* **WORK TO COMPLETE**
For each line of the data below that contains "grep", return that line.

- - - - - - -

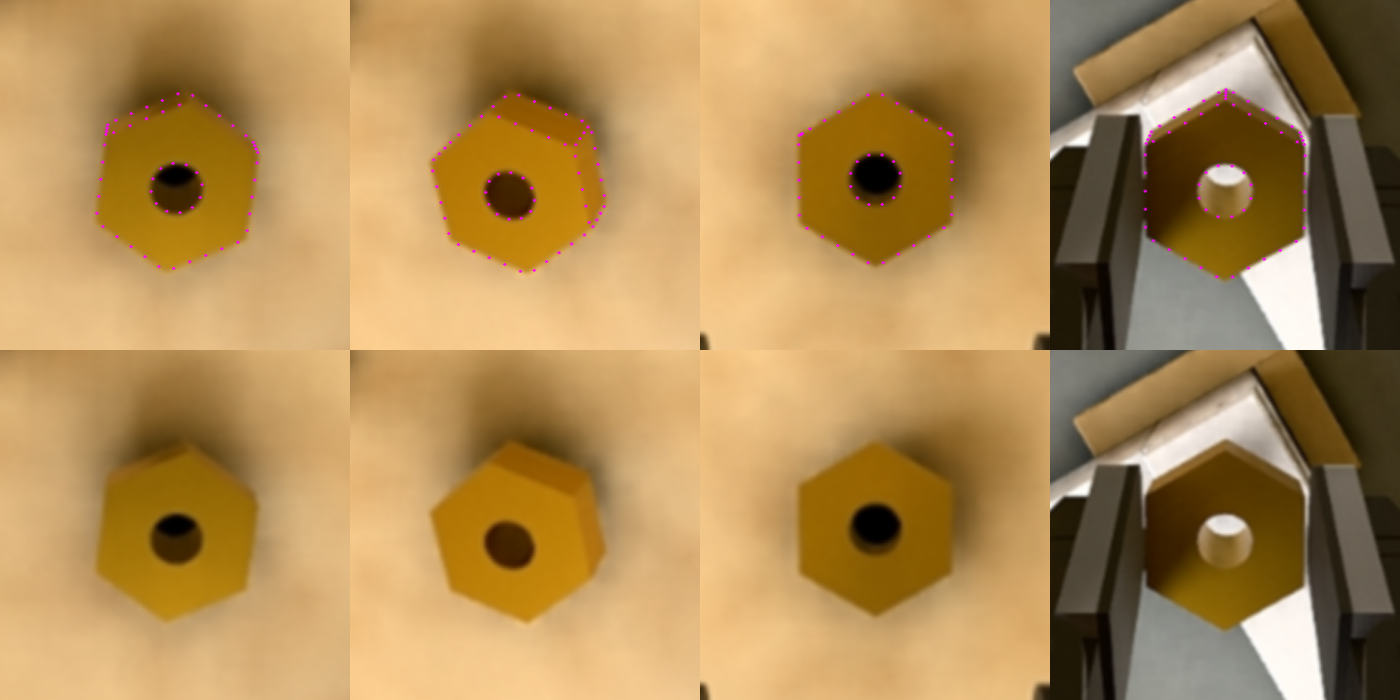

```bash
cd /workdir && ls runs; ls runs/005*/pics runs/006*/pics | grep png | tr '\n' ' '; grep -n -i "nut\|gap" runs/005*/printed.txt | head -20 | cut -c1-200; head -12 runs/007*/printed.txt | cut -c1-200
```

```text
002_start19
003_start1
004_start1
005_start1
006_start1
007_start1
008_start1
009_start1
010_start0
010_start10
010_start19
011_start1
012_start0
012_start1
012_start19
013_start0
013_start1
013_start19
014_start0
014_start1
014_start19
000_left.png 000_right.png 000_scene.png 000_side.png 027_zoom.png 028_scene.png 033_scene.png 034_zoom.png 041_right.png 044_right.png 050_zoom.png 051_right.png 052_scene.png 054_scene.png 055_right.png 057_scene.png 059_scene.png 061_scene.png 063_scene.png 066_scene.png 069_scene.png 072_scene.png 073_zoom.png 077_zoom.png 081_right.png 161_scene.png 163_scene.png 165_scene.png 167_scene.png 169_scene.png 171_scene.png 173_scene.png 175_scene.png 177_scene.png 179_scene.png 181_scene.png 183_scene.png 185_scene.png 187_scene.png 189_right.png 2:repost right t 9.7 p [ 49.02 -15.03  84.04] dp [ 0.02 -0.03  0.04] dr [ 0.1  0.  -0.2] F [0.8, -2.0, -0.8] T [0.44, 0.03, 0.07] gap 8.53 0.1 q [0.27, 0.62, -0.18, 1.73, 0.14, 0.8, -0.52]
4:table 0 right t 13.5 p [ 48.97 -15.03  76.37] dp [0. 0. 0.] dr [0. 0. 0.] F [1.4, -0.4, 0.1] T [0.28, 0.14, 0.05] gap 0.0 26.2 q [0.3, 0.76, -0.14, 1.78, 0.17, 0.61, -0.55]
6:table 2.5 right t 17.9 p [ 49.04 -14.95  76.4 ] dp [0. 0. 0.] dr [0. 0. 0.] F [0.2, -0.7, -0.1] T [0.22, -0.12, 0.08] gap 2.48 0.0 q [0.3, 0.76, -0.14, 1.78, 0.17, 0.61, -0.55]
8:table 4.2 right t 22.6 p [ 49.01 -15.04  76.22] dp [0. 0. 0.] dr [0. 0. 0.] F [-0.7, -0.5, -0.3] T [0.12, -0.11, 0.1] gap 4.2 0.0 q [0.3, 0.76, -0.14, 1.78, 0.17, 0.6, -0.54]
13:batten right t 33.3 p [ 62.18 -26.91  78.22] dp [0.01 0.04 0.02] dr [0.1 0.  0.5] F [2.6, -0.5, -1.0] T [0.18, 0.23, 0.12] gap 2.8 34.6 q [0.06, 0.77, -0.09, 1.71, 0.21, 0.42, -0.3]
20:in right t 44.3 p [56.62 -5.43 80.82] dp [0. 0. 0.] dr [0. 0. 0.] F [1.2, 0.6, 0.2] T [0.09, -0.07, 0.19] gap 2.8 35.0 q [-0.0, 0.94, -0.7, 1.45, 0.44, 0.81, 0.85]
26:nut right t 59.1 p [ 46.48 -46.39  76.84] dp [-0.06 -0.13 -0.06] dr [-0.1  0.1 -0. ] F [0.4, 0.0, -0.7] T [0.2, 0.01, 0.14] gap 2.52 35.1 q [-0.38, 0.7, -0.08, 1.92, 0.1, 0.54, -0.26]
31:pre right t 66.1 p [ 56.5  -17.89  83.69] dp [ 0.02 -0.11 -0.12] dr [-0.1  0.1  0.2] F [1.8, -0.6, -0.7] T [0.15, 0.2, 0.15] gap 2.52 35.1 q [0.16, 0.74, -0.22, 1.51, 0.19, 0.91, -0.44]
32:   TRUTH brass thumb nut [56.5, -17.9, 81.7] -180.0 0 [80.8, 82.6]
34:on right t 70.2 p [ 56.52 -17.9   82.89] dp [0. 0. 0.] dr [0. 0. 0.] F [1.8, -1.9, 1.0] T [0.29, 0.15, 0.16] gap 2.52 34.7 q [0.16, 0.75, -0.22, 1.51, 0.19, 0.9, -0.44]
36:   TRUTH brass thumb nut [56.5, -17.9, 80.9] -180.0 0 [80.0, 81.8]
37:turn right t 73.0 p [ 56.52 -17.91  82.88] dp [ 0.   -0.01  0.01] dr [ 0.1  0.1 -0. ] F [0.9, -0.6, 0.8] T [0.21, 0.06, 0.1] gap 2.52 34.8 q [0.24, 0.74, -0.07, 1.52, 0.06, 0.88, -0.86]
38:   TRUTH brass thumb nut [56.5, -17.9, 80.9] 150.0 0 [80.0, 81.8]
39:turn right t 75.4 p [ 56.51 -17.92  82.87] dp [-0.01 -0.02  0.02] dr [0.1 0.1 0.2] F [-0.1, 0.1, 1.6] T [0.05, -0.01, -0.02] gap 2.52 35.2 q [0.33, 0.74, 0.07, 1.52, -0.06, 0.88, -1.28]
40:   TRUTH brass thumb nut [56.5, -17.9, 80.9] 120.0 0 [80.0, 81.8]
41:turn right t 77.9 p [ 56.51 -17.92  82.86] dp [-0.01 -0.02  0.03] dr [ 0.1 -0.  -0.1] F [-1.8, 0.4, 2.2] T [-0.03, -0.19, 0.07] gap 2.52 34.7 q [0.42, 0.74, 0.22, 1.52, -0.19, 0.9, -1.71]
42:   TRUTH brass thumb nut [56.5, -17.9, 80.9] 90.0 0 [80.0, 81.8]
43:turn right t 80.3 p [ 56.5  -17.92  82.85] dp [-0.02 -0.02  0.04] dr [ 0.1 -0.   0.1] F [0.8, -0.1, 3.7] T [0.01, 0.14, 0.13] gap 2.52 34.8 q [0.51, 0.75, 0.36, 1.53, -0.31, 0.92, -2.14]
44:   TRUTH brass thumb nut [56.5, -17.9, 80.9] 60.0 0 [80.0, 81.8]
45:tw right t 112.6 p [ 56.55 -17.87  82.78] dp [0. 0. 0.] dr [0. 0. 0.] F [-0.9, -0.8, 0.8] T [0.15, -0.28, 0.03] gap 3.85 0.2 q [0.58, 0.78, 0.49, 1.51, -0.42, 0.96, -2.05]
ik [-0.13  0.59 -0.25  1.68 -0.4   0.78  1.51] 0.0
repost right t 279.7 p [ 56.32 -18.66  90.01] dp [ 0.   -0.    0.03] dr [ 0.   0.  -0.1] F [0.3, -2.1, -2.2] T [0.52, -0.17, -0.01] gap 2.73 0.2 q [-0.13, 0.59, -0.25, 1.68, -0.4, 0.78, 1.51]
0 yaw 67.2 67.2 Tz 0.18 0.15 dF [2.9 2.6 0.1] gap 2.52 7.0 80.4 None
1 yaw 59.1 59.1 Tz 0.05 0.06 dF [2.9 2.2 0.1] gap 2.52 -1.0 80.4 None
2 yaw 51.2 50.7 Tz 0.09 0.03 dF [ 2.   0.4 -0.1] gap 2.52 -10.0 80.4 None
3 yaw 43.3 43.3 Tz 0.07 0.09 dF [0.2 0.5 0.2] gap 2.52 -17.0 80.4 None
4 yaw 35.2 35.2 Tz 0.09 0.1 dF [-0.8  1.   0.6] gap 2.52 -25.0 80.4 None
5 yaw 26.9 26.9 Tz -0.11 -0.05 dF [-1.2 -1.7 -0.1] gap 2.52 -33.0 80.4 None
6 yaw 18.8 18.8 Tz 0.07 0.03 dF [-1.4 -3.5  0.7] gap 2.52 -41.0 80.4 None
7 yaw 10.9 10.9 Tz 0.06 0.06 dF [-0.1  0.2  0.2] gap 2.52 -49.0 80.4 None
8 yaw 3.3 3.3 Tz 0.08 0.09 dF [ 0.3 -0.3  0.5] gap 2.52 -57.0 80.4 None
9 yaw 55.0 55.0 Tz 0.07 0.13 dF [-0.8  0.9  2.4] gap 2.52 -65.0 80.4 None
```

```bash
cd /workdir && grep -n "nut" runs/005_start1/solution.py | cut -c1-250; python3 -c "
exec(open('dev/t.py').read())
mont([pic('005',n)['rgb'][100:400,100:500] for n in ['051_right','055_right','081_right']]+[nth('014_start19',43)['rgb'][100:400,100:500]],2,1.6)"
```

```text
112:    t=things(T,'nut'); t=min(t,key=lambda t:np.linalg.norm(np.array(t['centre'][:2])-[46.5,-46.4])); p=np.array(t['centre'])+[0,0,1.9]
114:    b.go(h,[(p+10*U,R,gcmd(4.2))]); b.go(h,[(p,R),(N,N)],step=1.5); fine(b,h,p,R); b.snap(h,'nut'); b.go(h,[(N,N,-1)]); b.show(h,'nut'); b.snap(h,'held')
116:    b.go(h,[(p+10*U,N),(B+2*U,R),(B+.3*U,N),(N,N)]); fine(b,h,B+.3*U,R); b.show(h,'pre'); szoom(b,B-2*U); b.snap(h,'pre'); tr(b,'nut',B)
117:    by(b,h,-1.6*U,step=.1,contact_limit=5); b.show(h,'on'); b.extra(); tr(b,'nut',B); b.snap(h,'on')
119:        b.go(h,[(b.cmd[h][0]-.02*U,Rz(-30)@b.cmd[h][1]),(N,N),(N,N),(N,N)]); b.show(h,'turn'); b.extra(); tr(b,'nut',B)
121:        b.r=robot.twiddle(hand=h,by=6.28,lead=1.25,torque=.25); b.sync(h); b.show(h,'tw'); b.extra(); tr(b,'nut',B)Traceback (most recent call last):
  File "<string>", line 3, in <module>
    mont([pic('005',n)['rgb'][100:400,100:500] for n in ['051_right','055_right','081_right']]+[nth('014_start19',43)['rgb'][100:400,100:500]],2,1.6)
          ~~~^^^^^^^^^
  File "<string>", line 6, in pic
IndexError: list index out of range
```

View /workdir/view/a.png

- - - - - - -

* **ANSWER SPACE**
cd /workdir && ls runs; ls runs/005*/pics runs/006*/pics | grep png | tr '\n' ' '; grep -n -i "nut\|gap" runs/005*/printed.txt | head -20 | cut -c1-200; head -12 runs/007*/printed.txt | cut -c1-200
cd /workdir && grep -n "nut" runs/005_start1/solution.py | cut -c1-250; python3 -c "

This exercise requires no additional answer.